It is probably intuitively or empirically known to you that some people have a greater capacity to visualize than other people. Other people have highly tuned auditory awareness. Some people seem so mostly make sense of the world through the sensations they feel, while some great chefs or wine connoisseurs have highly sensitive and developed sense of taste.

So if you, as a story teller, tell a story that is rich in visual detail, the visualizers will be very happy but not everyone else will share the same appreciation. Conversely, if your story is limited to descriptions of how you and your characters felt in a given situation, the visualizers wouldn’t “see” what you’re talking about.

SO it behooves us to cover all the bases and write our stories using SENSORY RICH LANGUAGE, covering all five senses along the way.

The funny thing is you and I and everyone tends to favor one of those senses and you might not even realize it. It just seems normal to you. So when we create our stories we would be well advised to but your editor’s hat on and make sure you include some descriptions in your story that touch on each sense at some point in your story.

Just for review’s sake – we have five senses. They are:

  1. Seeing

  2. Hearing

  3. Tasting

  4. Smelling

  5. Feeling

So instead of a story like this:

On the first day of my summer vacation this year I went down to the diner and hung out with my friends Vinnie and Slash and waited to see if some girls came by. Around lunch time Betty Alice and Nadine came by to get some lunch and Vinnie went over and talked to them. They must have told him they weren’t interested in whatever it was he said because Vinnie ran out.

You could have a story like this:

The sun was blazing so bright through my bedroom curtains when I got up this morning I had to squint to see the alarm clock. Was I late? Suddenly I realized it was the day I’d been waiting for… no school! Summer vacation had, at last, arrived and I wasn’t going to waste a minute of it. It was already close to 11 AM so I pulled on my sneakers and shorts, scrambled down the stairs, grabbed my skateboard and was out the door in a flash. The screen door slapped the wood frame loud and I heard my mother yelling something about whatever, but I figured I’d text her from the diner.

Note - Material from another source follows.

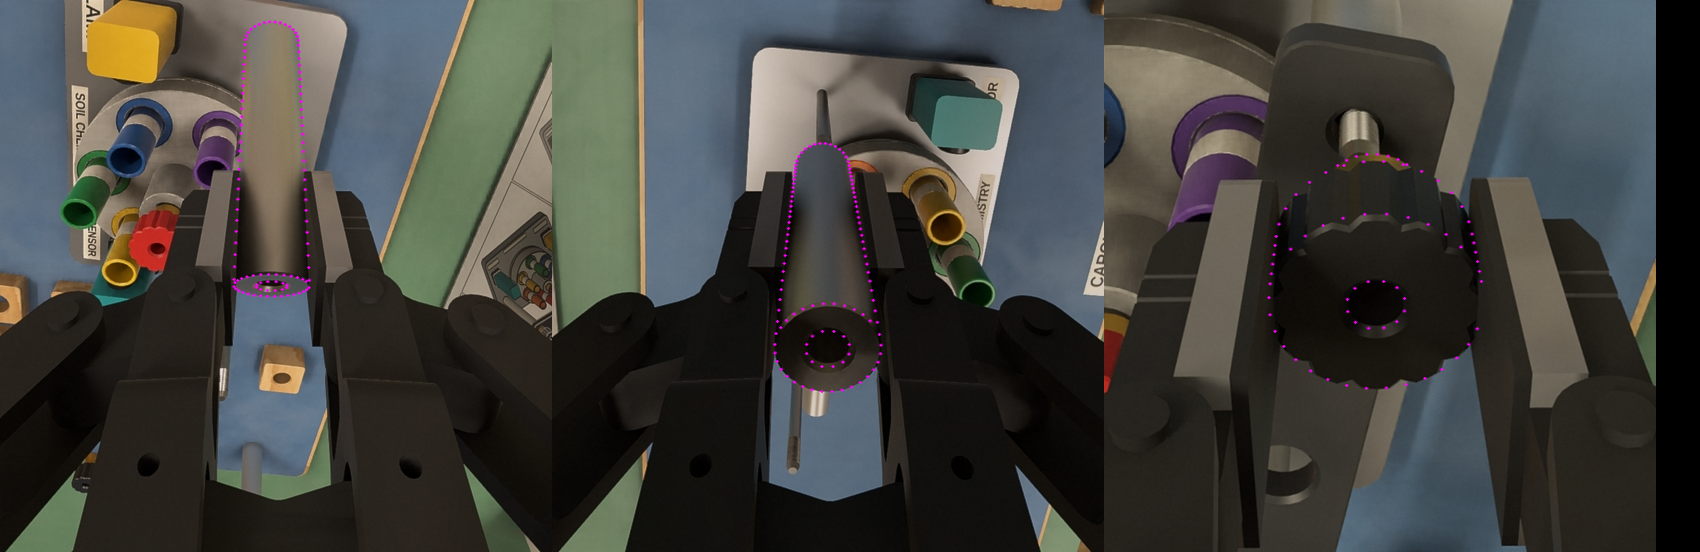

As soon as I rolled up I saw my friends Vinnie and Slash sitting in the booth in the corner so I went in, picked my way down the narrow aisle and slid in next to them. The smell of coffee was thick in the air. Like they were just brewing a fresh pot. I yelled over to Doris, the waitress to bring my a cup but she couldn’t hear me cause it was so noisy in there with all the school kids talking all at once

And then every thing shifted. Betty Alice and her friend Nadine appeared in the door and everything else blurred out – the din of the place faded into nothing. I couldn’t take my eyes off Betty Alice as I watched her and Nadine get seated on the other side of the restaurant. Time stood still for the briefest of moments before Vinnie smacked my on the arm and “Let me out! I’m gonna go talk to them.”

I both hated and admired Vinnie as he strode over there like some stupid dog chasing a bus. I wished I had that level of confidence but right now I wished he’d trip and fall on his face. Well, you know what? Somehow or other I got my wish cause the next thing you know Vinnie’s charging out the front door and not looking back. Me and Slash just sat there in shock, gaping out the window and wondering what happened.

•

Interestingly, new support for the value of sensory description in stories is arriving from an unexpected quarter: neuroscience.

Brain scans are revealing what happens in our heads when we hear a detailed description, an evocative metaphor or an emotional exchange between characters. Stories, this research is showing, stimulate the brain and even change how we act in life. The brain, it seems, does not make much of a distinction between hearing about an experience and encountering it in real life; in each case, the same neurological regions are stimulated.

Scientists have come to realize that stories activate many other parts of our brains beyond just our language processing regions, suggesting why hearing a story can feel so alive. Words like “lavender” and “cinnamon” for example, elicit a response from those parts of our brain devoted to dealing with smells.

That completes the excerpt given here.